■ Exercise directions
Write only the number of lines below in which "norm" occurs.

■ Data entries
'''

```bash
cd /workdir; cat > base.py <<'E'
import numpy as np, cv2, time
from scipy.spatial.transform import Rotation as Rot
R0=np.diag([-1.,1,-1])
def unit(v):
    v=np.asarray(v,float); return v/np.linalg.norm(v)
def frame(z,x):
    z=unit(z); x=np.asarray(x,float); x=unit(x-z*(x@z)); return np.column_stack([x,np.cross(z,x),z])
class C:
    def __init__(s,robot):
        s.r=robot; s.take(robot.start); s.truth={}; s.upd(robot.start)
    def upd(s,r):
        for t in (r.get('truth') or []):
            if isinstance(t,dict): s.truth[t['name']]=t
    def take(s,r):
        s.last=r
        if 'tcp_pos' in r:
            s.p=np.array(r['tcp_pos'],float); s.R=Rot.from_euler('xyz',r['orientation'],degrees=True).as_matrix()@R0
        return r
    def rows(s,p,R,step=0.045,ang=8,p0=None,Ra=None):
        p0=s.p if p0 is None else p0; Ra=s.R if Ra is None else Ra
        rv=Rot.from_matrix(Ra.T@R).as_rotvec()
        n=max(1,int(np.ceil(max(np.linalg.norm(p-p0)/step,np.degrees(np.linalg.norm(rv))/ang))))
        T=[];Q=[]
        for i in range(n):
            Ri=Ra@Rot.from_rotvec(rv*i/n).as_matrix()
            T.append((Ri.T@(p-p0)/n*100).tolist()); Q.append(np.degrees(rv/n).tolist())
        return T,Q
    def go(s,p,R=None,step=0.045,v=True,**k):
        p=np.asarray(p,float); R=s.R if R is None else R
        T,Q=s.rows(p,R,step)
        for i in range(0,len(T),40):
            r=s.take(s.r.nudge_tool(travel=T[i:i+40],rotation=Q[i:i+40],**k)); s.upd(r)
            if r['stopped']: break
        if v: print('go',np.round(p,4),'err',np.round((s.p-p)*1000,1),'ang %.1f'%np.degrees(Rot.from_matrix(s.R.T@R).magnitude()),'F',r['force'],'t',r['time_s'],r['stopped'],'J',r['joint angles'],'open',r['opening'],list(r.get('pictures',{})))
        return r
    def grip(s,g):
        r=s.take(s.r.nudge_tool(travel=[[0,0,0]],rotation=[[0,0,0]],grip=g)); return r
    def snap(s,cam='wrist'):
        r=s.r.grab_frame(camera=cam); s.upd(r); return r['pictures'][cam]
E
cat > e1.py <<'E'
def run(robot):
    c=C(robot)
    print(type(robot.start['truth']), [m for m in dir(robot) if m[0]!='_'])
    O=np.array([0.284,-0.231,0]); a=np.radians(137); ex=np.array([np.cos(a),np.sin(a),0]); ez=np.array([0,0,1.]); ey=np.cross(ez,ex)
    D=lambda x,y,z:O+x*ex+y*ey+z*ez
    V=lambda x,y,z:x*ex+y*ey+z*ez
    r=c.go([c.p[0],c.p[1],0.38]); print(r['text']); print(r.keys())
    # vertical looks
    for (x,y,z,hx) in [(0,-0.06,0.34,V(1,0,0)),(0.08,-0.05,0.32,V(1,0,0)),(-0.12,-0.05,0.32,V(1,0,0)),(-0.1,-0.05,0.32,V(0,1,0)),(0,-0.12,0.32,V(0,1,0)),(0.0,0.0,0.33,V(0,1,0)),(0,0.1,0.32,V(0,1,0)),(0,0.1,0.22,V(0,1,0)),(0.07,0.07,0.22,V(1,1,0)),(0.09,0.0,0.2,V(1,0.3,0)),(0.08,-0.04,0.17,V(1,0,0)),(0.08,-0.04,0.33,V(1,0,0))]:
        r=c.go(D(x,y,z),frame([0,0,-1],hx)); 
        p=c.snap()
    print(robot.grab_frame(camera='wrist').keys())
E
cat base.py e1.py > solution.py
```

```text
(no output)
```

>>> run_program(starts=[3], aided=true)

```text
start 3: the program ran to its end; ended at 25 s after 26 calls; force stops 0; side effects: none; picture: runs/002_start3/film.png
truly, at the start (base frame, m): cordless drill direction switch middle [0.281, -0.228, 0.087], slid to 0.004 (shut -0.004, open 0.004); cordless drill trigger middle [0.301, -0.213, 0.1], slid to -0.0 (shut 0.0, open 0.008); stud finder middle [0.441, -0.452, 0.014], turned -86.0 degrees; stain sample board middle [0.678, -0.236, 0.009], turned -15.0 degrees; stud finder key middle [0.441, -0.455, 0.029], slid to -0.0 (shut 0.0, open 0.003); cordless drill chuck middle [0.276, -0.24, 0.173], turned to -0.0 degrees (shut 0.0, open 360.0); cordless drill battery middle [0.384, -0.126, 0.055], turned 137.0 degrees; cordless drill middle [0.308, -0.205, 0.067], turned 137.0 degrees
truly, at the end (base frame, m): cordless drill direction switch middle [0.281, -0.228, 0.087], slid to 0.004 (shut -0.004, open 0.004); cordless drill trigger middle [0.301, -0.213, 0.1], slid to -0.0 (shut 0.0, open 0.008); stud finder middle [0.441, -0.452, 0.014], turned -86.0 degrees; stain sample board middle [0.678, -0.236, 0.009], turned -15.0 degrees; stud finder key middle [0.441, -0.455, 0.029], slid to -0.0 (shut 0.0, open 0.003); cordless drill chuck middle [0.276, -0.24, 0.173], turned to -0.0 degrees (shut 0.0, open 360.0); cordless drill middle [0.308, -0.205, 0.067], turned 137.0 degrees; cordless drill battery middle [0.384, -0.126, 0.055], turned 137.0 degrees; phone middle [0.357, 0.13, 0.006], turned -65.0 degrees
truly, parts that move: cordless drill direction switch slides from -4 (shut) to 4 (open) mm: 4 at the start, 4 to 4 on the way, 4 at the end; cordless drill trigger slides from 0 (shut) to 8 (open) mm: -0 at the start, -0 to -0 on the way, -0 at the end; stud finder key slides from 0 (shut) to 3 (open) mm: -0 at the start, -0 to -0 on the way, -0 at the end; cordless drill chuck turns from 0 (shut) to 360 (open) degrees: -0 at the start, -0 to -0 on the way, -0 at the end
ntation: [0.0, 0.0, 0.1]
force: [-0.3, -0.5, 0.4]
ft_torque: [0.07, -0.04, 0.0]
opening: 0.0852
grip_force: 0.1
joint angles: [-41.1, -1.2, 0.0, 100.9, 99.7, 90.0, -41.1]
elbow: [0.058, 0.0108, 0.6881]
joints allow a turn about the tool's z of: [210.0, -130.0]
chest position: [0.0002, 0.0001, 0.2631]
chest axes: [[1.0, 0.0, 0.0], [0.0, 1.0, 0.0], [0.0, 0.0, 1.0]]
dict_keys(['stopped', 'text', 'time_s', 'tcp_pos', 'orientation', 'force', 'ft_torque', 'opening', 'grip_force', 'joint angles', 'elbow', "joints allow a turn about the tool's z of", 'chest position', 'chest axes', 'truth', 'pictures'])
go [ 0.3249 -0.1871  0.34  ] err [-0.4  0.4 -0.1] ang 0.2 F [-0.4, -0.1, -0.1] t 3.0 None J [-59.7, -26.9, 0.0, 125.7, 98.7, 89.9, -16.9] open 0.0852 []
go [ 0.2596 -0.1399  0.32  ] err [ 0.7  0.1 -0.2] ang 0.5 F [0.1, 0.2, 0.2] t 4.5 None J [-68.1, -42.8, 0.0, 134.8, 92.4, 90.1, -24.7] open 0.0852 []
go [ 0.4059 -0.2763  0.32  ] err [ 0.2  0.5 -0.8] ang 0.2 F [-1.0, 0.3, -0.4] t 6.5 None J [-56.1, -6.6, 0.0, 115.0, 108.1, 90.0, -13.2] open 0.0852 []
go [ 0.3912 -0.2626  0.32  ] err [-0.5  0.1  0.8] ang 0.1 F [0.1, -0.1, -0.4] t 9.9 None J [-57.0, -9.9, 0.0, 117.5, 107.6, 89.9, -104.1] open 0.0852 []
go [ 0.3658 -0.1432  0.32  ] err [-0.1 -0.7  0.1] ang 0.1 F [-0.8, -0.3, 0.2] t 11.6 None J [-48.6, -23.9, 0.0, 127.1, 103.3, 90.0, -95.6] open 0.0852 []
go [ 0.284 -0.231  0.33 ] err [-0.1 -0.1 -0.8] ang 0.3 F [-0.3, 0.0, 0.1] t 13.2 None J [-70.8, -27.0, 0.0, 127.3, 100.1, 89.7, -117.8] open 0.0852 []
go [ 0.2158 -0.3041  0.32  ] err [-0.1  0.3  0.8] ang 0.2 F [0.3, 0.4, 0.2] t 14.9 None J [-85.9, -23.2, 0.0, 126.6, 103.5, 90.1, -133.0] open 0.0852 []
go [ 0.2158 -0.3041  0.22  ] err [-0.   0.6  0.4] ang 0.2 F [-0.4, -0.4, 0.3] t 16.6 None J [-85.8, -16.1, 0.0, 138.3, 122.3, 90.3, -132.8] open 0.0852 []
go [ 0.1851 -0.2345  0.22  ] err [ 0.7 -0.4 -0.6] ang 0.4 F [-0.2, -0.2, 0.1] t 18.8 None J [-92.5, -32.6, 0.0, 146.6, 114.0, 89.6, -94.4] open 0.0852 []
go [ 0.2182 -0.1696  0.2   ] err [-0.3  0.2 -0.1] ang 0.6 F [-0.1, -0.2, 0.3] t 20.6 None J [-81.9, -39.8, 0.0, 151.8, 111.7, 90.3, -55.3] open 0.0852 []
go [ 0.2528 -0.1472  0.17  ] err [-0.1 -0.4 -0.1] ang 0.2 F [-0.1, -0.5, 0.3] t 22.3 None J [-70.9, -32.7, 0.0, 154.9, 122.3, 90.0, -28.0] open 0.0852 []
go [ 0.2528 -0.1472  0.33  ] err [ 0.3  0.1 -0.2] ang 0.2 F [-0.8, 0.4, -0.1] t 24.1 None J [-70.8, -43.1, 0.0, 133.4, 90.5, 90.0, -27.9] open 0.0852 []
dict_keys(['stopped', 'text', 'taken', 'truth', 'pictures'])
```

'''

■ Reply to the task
2